Nel 2025 Nilufar Depot, straordinario palcoscenico milanese dedicato al design (d’avanguardia ma anche dal passato) e conosciuto in tutto il mondo, compie dieci anni. La sua ideatrice Nina Yashar è una delle più influenti talent scout del settore, a livello mondiale: con la sua galleria Nilufar, aperta nel 1979, è sempre stata una infaticabile anticipatrice di tendenze.

Nilufar Depot, Milan Design Week 2015 – Photo © Amendolagine Barracchia
Lo spazio di viale Lancetti è stato inaugurato nel 2015 come ampliamento della sede storica di via della Spiga. Ex fabbrica di argenteria riconvertita con un progetto di Massimiliano Locatelli, i suoi volumi – che a Yashar hanno da subito evocato quelli del Teatro alla Scala – sono stati pensati per accogliere mostre di grande formato. E da subito il luogo si è affermato come punto di riferimento internazionale per il design contemporaneo.

Lina Bo Bardi Giancarlo Palanti – Studio d’Arte Palma 1948-1951, Milano Design Week 2018 – Photo © Amendolagine Barracchia

Installazione 12 chairs for meditation di Andrés Reisinger nell’ambito della mostra Time traveler, Milano Design Week 2024 – Photo © Alejandro Ramirez Orozco
Tra i progetti più significativi di questa primi dieci anni: la retrospettiva su Lina Bo Bardi e Giancarlo Palanti del 2018, la collettiva FAR 2019 dedicata ai designer emergenti, le sculture di Pietro Consagra nel 2021 e la personale Poikilos – New Forms of Iridescence degli Objects of Common Interest nel 2023. La sequenza di eventi testimonia un percorso che ha unito ricerca curatoriale e apertura internazionale: un percorso raccontato dal volume Nilufar Depot, The First Decade, oltre cento pagine di immagini e testi critici e una ricostruzione delle mostre e installazioni realizzate.

Nilufar Depot, The First Decade – Photo © Filippo Pincolini
Per segnare questo anniversario importante, Nina Yashar ha invitato il designer Martino Gamper a un intervento performativo site-specific. La scelta ha un valore simbolico: nel 2015, in occasione dell’apertura del Depot, Gamper aveva progettato il setting della cena inaugurale.
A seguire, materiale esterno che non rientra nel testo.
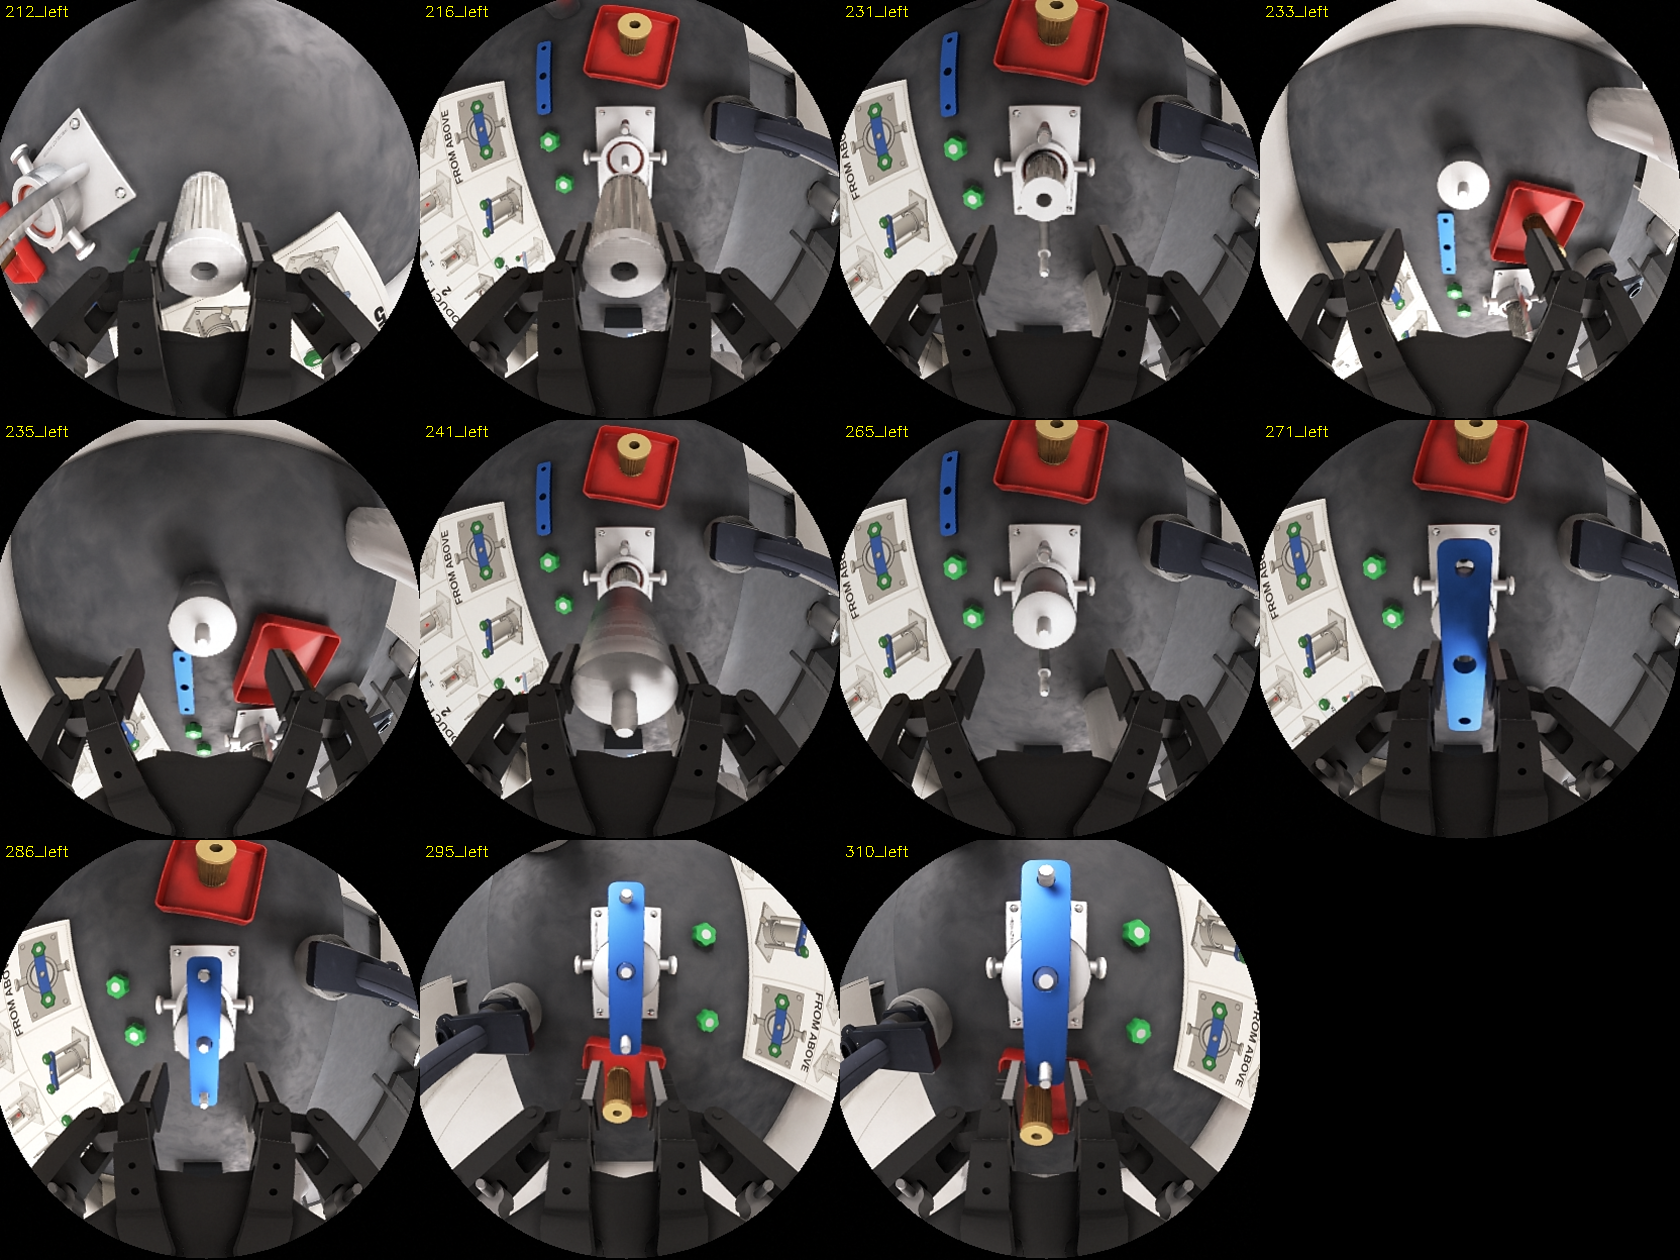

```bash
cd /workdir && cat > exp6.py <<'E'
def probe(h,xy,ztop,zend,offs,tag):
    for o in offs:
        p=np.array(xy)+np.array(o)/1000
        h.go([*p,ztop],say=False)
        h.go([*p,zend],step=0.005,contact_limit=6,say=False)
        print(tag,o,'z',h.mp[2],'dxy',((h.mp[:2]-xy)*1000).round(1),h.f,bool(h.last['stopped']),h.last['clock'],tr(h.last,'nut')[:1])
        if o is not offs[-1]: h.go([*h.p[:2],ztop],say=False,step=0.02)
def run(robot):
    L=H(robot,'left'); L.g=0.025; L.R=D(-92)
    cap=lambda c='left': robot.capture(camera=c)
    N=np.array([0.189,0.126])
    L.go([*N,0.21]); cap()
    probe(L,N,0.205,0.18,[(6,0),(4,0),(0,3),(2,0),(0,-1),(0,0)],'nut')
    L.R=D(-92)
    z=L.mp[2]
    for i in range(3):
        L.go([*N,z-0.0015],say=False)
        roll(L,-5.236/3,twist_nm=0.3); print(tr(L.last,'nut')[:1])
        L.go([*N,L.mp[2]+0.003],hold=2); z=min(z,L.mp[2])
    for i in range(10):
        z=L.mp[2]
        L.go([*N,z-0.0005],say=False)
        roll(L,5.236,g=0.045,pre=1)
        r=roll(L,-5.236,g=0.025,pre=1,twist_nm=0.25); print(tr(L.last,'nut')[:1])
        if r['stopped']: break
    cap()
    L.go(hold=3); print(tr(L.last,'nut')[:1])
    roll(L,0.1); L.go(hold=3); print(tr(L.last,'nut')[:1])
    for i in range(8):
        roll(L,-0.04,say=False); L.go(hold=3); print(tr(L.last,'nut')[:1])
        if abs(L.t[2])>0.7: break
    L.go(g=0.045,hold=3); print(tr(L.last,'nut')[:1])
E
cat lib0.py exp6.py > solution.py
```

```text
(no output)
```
La sua nuova azione è pensata per l’atrio della galleria e prevede la manipolazione di una selezione di arredi di collectible design.

Nina Yashar – Photo © Filippo Pincolini

Martino Gamper – Photo © Filippo Pincolini
La presenza di Gamper lega questo anniversario al progetto che nel 2007 ha portato il suo nome all’attenzione internazionale: con Gio Ponti Translated by Martino Gamper, presentato alla Nilufar Gallery di via della Spiga, il designer altoatesino era partito da mobili progettati da Gio Ponti per l’Hotel Parco dei Principi di Sorrento per creare qualcosa di rivoluzionario. Smontando e ricomponendo quegli arredi storici e d’autore, aveva messo in scena un processo di “traduzione” senza precedenti. Non un atto di negazione ma una ridefinizione del rapporto con l’oggetto, considerato come materiale vivo e generativo.

Mostra collettiva FAR a Nilufar Depot, Milan Design Week 2019 – Photo © PimTop
A distanza di quasi vent’anni dall’inizio della collaborazione con Nina Yashar, il nuovo intervento di Gamper al Depot conferma la centralità della sua ricerca e la capacità della galleria di intrecciare la propria storia con quella dei protagonisti del design contemporaneo.

Matacubi by Pietro Consagra, Milan Design Week 2021 – Photo © Mattia Iotti
«Celebrare i primi dieci anni di Nilufar Depot è per me un’emozione immensa», spiega la gallerista. «Questo spazio è nato come un esperimento e, anno dopo anno, si è trasformato in un laboratorio vivo, aperto, in continua evoluzione. Guardando al passato, sono grata per tutto ciò che abbiamo costruito, ma considero questo anniversario soprattutto un nuovo punto di partenza. L’obiettivo è continuare a spingere i confini del progetto, dare spazio a nuove visioni e costruire un futuro ancora più dinamico».